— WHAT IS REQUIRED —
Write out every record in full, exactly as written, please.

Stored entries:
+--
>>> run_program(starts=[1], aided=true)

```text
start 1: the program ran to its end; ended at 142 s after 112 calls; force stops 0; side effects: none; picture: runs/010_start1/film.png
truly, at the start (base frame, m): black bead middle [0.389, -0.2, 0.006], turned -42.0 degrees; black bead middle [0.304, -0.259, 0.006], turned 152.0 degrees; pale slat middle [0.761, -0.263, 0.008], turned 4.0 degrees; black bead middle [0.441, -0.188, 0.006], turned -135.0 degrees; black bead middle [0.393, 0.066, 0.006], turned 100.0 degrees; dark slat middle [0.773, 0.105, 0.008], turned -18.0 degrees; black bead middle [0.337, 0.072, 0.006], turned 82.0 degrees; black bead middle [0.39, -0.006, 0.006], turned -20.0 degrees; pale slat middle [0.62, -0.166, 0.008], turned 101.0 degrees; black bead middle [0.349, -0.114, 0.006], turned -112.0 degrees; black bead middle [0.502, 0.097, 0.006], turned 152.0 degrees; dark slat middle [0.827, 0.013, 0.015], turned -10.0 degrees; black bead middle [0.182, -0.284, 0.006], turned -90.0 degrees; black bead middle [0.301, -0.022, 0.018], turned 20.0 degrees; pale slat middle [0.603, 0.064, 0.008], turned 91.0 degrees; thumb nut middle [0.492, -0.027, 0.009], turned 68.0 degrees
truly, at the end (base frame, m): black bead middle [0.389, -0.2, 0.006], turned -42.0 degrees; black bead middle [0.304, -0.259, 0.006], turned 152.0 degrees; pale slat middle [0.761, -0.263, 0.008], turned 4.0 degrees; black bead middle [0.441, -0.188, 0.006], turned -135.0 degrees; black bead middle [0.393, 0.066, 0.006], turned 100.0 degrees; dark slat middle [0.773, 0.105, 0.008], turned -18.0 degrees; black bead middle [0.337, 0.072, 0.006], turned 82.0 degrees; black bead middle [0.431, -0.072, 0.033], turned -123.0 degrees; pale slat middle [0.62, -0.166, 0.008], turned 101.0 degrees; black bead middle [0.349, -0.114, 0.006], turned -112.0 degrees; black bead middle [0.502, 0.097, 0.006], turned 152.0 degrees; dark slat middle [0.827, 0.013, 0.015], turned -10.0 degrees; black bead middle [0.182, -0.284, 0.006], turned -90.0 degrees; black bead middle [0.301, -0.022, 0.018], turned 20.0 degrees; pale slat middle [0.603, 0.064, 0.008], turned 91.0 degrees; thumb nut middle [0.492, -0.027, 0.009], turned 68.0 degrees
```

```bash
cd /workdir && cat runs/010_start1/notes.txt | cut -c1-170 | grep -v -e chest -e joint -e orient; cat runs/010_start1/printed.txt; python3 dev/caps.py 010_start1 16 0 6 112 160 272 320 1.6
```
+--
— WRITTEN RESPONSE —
>>> run_program(starts=[1], aided=true)

```text
start 1: the program ran to its end; ended at 142 s after 112 calls; force stops 0; side effects: none; picture: runs/010_start1/film.png
truly, at the start (base frame, m): black bead middle [0.389, -0.2, 0.006], turned -42.0 degrees; black bead middle [0.304, -0.259, 0.006], turned 152.0 degrees; pale slat middle [0.761, -0.263, 0.008], turned 4.0 degrees; black bead middle [0.441, -0.188, 0.006], turned -135.0 degrees; black bead middle [0.393, 0.066, 0.006], turned 100.0 degrees; dark slat middle [0.773, 0.105, 0.008], turned -18.0 degrees; black bead middle [0.337, 0.072, 0.006], turned 82.0 degrees; black bead middle [0.39, -0.006, 0.006], turned -20.0 degrees; pale slat middle [0.62, -0.166, 0.008], turned 101.0 degrees; black bead middle [0.349, -0.114, 0.006], turned -112.0 degrees; black bead middle [0.502, 0.097, 0.006], turned 152.0 degrees; dark slat middle [0.827, 0.013, 0.015], turned -10.0 degrees; black bead middle [0.182, -0.284, 0.006], turned -90.0 degrees; black bead middle [0.301, -0.022, 0.018], turned 20.0 degrees; pale slat middle [0.603, 0.064, 0.008], turned 91.0 degrees; thumb nut middle [0.492, -0.027, 0.009], turned 68.0 degrees
truly, at the end (base frame, m): black bead middle [0.389, -0.2, 0.006], turned -42.0 degrees; black bead middle [0.304, -0.259, 0.006], turned 152.0 degrees; pale slat middle [0.761, -0.263, 0.008], turned 4.0 degrees; black bead middle [0.441, -0.188, 0.006], turned -135.0 degrees; black bead middle [0.393, 0.066, 0.006], turned 100.0 degrees; dark slat middle [0.773, 0.105, 0.008], turned -18.0 degrees; black bead middle [0.337, 0.072, 0.006], turned 82.0 degrees; black bead middle [0.431, -0.072, 0.033], turned -123.0 degrees; pale slat middle [0.62, -0.166, 0.008], turned 101.0 degrees; black bead middle [0.349, -0.114, 0.006], turned -112.0 degrees; black bead middle [0.502, 0.097, 0.006], turned 152.0 degrees; dark slat middle [0.827, 0.013, 0.015], turned -10.0 degrees; black bead middle [0.182, -0.284, 0.006], turned -90.0 degrees; black bead middle [0.301, -0.022, 0.018], turned 20.0 degrees; pale slat middle [0.603, 0.064, 0.008], turned 91.0 degrees; thumb nut middle [0.492, -0.027, 0.009], turned 68.0 degrees
```

```bash
cd /workdir && cat runs/010_start1/notes.txt | cut -c1-170 | grep -v -e chest -e joint -e orient; cat runs/010_start1/printed.txt; python3 dev/caps.py 010_start1 16 0 6 112 160 272 320 1.6
```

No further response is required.